Int J Hematol. 2011 Nov;94(5):479-82. doi: 10.1007/s12185-011-0932-6. Epub 2011 Oct 21.
We report two patients with chronic granulomatous disease (CGD). The first patient presented with granulomatous colitis and pulmonary aspergillosis, and the second patient with liver abscess and restrictive pulmonary disorder. Both patients underwent allogeneic hematopoietic stem cell transplantation, the first from an HLA-matched sibling donor, and the second from an HLA-matched unrelated donor, after preconditioning with fludarabine, anti-thymocyte globulin, cyclophosphamide, and total-body irradiation of 3 Gy. The engraftment was prompt and the regimen-related toxicity was mild. The patients are able to return to their daily lives with full donor chimerism, although the second patient underwent a living-related-donor orthotopic liver transplantation from his mother for chronic liver graft-versus-host disease. The conditioning regimen we used was feasible and applicable to patients with CGD accompanied by inflammatory disease and severe infection.
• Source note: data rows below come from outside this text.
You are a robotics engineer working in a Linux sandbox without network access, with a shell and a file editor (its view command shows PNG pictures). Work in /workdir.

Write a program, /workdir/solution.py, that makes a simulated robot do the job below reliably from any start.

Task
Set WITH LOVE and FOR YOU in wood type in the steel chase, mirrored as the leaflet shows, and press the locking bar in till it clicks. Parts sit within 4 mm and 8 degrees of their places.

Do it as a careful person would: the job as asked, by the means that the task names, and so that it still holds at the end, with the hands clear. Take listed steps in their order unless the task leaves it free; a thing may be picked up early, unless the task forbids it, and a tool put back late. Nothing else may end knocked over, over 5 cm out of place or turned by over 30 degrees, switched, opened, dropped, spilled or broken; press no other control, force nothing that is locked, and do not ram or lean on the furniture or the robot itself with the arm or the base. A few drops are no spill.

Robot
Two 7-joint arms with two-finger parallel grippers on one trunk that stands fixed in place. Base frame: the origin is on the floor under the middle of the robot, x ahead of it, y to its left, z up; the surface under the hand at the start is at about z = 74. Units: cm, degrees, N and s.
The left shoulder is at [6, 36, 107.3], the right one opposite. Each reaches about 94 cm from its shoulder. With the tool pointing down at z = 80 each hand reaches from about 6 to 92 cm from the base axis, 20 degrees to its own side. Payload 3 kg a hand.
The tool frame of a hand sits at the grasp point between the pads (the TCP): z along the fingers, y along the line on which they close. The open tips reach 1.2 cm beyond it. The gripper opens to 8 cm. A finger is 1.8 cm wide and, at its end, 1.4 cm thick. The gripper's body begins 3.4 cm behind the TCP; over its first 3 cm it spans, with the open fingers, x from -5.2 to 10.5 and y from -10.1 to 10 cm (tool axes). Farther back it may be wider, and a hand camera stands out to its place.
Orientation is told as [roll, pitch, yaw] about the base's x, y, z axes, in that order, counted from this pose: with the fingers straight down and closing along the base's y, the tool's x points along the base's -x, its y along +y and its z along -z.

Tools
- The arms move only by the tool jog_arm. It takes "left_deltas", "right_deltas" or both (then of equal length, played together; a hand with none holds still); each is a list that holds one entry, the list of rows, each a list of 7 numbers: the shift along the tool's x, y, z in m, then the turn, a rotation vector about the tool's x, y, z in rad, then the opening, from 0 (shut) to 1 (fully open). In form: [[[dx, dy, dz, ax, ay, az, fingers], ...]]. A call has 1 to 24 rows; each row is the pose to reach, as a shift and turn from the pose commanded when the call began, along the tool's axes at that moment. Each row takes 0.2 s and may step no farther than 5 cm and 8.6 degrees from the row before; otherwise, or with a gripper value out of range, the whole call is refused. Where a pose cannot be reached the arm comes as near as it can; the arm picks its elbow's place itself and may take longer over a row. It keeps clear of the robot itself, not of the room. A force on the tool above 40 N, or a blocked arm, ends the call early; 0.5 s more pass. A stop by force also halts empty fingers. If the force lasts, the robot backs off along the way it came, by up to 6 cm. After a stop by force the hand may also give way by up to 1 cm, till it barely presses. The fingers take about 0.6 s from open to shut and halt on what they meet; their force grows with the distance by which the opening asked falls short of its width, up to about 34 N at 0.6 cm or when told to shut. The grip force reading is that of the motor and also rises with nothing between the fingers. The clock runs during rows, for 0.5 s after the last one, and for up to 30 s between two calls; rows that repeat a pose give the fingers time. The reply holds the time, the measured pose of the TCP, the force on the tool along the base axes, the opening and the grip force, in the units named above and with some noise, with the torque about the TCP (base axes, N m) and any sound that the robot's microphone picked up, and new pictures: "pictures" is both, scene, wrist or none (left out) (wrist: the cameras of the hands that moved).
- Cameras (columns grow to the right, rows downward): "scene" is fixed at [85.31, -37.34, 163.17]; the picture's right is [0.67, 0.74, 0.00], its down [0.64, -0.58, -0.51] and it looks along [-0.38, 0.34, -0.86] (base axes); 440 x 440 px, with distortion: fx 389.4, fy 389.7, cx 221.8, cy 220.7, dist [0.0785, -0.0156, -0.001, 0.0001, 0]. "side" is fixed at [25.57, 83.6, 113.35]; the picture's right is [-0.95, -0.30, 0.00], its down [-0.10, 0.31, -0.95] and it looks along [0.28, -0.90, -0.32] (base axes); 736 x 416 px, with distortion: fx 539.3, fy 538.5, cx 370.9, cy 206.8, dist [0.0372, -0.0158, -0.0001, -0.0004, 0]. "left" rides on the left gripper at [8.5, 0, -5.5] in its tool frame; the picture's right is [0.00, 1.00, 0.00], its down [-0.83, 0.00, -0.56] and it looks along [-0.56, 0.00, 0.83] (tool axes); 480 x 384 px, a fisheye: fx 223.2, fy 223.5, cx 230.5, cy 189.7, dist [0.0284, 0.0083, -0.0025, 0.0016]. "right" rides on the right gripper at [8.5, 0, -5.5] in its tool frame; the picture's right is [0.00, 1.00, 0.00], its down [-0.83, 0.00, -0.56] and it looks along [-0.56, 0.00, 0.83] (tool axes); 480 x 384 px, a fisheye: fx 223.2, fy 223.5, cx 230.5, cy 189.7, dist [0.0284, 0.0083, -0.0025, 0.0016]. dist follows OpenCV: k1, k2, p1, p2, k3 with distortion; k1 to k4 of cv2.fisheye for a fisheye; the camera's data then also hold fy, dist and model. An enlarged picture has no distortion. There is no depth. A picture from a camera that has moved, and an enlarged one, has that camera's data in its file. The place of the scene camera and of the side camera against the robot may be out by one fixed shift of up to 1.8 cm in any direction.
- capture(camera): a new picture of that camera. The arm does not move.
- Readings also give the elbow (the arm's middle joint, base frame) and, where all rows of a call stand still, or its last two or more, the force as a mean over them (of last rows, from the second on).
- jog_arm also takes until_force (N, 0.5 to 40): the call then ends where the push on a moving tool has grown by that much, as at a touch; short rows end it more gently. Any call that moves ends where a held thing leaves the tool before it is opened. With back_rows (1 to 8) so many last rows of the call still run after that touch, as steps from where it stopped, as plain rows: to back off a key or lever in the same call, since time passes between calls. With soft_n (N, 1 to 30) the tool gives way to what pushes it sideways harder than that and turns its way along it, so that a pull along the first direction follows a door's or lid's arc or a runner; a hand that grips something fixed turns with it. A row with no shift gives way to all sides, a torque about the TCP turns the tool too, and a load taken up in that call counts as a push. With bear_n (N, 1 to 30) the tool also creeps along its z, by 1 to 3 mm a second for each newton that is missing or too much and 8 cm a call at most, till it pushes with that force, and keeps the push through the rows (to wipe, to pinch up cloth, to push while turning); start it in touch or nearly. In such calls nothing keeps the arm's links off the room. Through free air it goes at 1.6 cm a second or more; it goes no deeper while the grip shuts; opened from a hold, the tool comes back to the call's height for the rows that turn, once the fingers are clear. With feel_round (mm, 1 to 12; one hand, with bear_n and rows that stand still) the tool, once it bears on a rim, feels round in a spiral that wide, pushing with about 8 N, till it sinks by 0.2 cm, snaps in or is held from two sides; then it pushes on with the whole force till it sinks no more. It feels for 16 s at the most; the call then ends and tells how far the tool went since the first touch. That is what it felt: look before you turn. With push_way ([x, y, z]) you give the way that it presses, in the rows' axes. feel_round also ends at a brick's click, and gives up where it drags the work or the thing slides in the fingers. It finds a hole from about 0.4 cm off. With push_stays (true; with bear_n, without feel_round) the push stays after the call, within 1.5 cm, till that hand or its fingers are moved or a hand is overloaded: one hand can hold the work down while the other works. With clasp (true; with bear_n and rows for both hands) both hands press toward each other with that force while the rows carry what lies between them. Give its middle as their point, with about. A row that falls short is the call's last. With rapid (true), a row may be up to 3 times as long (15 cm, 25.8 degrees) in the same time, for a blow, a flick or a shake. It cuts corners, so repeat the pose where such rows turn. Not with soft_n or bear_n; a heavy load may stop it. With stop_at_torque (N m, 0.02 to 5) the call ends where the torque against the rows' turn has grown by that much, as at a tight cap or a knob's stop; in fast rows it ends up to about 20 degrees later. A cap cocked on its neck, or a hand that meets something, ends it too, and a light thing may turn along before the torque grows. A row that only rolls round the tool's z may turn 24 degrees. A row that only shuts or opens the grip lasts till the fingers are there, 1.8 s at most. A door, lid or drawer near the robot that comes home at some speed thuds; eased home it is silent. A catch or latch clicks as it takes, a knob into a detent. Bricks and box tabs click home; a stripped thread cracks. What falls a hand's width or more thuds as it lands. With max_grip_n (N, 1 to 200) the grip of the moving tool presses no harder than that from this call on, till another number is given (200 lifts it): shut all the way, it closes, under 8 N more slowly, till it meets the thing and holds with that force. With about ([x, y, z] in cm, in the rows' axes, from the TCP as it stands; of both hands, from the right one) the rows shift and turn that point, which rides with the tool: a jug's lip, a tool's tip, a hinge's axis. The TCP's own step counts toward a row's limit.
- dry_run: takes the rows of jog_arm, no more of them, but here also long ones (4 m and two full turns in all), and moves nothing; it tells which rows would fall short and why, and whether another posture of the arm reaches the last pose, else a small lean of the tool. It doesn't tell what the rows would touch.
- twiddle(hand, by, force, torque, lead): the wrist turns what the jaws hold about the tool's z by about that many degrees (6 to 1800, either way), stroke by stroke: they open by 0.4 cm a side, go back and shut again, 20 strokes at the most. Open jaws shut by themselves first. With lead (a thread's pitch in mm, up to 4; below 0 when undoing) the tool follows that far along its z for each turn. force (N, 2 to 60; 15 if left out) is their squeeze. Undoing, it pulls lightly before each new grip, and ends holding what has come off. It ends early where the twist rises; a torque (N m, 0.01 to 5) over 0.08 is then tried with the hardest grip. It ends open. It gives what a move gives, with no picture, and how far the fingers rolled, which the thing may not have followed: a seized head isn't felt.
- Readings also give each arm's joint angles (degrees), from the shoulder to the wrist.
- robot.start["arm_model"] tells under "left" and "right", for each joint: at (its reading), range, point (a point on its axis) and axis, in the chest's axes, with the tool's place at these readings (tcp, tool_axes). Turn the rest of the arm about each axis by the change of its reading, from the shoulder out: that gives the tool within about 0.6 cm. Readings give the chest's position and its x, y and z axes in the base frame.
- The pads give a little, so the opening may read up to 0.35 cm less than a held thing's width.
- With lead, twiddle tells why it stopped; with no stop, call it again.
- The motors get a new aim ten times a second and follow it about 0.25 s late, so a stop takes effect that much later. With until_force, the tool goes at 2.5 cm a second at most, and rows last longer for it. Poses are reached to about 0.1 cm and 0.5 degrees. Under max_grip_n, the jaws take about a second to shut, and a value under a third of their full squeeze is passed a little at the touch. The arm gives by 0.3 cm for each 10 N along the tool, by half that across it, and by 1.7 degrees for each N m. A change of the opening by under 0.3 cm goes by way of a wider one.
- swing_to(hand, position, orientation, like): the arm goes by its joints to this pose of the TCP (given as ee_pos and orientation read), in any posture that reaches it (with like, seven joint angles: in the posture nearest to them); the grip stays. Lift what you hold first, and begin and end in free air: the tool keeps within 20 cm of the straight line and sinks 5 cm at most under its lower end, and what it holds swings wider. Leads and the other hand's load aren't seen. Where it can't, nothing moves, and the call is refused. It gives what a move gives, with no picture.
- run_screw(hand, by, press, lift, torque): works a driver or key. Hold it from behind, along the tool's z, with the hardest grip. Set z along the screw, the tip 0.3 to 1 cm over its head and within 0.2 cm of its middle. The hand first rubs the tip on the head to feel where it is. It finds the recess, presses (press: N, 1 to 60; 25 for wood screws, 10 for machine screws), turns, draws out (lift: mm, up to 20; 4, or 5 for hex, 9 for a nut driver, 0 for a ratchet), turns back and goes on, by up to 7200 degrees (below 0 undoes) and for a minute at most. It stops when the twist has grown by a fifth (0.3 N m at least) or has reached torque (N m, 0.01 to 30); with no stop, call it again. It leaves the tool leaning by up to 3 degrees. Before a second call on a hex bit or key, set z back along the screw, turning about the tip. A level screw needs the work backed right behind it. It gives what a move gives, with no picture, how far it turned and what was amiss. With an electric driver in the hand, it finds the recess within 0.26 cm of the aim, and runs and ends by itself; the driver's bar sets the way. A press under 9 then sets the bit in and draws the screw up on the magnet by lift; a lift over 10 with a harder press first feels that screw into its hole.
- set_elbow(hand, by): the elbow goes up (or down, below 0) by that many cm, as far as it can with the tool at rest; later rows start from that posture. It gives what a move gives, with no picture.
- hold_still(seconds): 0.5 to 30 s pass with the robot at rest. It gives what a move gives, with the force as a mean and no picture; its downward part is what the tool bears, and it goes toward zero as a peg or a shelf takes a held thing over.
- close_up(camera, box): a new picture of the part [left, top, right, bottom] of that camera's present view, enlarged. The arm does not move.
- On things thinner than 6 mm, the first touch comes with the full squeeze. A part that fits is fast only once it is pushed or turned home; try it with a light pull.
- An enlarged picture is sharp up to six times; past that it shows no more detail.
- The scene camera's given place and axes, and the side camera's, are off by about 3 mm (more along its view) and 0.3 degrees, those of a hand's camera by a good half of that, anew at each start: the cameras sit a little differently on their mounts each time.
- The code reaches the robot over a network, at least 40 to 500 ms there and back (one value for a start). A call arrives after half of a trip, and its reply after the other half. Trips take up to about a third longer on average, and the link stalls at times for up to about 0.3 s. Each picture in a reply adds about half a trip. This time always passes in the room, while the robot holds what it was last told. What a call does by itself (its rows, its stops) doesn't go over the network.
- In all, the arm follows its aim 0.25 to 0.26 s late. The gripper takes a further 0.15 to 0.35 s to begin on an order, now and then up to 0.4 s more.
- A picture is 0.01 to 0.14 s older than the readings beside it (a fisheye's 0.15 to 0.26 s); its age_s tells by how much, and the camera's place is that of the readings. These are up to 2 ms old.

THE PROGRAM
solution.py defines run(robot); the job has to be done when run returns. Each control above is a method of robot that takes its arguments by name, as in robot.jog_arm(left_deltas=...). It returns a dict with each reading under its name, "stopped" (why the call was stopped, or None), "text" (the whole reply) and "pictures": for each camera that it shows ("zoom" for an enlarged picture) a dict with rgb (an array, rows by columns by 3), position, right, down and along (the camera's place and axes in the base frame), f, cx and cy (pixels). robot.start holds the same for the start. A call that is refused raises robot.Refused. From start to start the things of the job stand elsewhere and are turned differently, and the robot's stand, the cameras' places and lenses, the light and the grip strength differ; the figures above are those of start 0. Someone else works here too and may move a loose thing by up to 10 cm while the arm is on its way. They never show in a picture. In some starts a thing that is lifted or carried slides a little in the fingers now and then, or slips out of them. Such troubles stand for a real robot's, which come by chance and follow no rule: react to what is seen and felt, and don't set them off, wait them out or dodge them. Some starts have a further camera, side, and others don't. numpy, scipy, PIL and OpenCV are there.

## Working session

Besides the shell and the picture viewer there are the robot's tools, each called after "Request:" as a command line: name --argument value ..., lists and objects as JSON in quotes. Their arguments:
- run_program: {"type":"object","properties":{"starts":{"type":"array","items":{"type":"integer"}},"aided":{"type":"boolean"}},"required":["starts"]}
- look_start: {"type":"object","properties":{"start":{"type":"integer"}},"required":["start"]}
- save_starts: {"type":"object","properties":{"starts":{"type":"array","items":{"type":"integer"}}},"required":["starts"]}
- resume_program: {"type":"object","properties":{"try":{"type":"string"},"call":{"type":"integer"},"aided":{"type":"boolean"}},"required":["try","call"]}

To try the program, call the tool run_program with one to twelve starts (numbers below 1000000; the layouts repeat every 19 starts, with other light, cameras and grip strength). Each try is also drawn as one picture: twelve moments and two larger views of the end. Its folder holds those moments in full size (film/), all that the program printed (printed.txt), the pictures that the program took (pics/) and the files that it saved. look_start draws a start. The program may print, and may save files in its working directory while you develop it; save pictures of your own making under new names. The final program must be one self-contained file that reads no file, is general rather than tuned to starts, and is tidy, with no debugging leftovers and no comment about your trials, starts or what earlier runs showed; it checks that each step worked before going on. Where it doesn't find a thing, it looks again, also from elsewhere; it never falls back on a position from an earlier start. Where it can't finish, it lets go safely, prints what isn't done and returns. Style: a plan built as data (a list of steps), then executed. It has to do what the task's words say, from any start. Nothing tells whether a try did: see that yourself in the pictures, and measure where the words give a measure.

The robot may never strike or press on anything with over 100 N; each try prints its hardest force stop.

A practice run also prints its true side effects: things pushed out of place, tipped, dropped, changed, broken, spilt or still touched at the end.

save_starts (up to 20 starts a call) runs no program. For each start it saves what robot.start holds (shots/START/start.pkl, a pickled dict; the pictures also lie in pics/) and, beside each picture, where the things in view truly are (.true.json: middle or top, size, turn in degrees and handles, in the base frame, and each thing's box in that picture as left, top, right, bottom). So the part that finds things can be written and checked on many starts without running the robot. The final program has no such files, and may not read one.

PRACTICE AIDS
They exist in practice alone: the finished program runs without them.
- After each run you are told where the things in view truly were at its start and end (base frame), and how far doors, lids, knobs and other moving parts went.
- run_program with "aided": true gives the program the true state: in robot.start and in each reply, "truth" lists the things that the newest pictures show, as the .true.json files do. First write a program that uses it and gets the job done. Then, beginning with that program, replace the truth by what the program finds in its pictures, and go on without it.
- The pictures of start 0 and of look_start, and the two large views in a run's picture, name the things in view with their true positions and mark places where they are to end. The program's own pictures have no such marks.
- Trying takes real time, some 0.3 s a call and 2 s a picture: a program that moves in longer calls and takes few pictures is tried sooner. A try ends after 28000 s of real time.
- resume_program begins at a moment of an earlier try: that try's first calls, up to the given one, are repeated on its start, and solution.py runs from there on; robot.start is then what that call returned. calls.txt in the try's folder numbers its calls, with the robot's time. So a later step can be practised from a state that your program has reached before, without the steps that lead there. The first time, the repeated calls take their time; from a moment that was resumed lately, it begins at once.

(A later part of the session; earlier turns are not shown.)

我们报告了两例慢性肉芽肿病(CGD)患者。第一例患者表现为肉芽肿性结肠炎和肺曲霉病,第二例患者表现为肝脓肿和限制性肺疾病。两名患者均在氟达拉滨、抗胸腺细胞球蛋白、环磷酰胺和 3 Gy 全身照射预处理后,接受了同种异体造血干细胞移植,第一例来自 HLA 匹配的同胞供体,第二例来自 HLA 匹配的无关供体。移植后造血恢复迅速,治疗相关毒性较轻。两名患者均完全供者嵌合,能够恢复正常生活,尽管第二例患者因慢性肝移植物抗宿主病,从母亲那里接受了活体相关供体原位肝移植。我们使用的预处理方案是可行的,适用于伴有炎症性疾病和严重感染的 CGD 患者。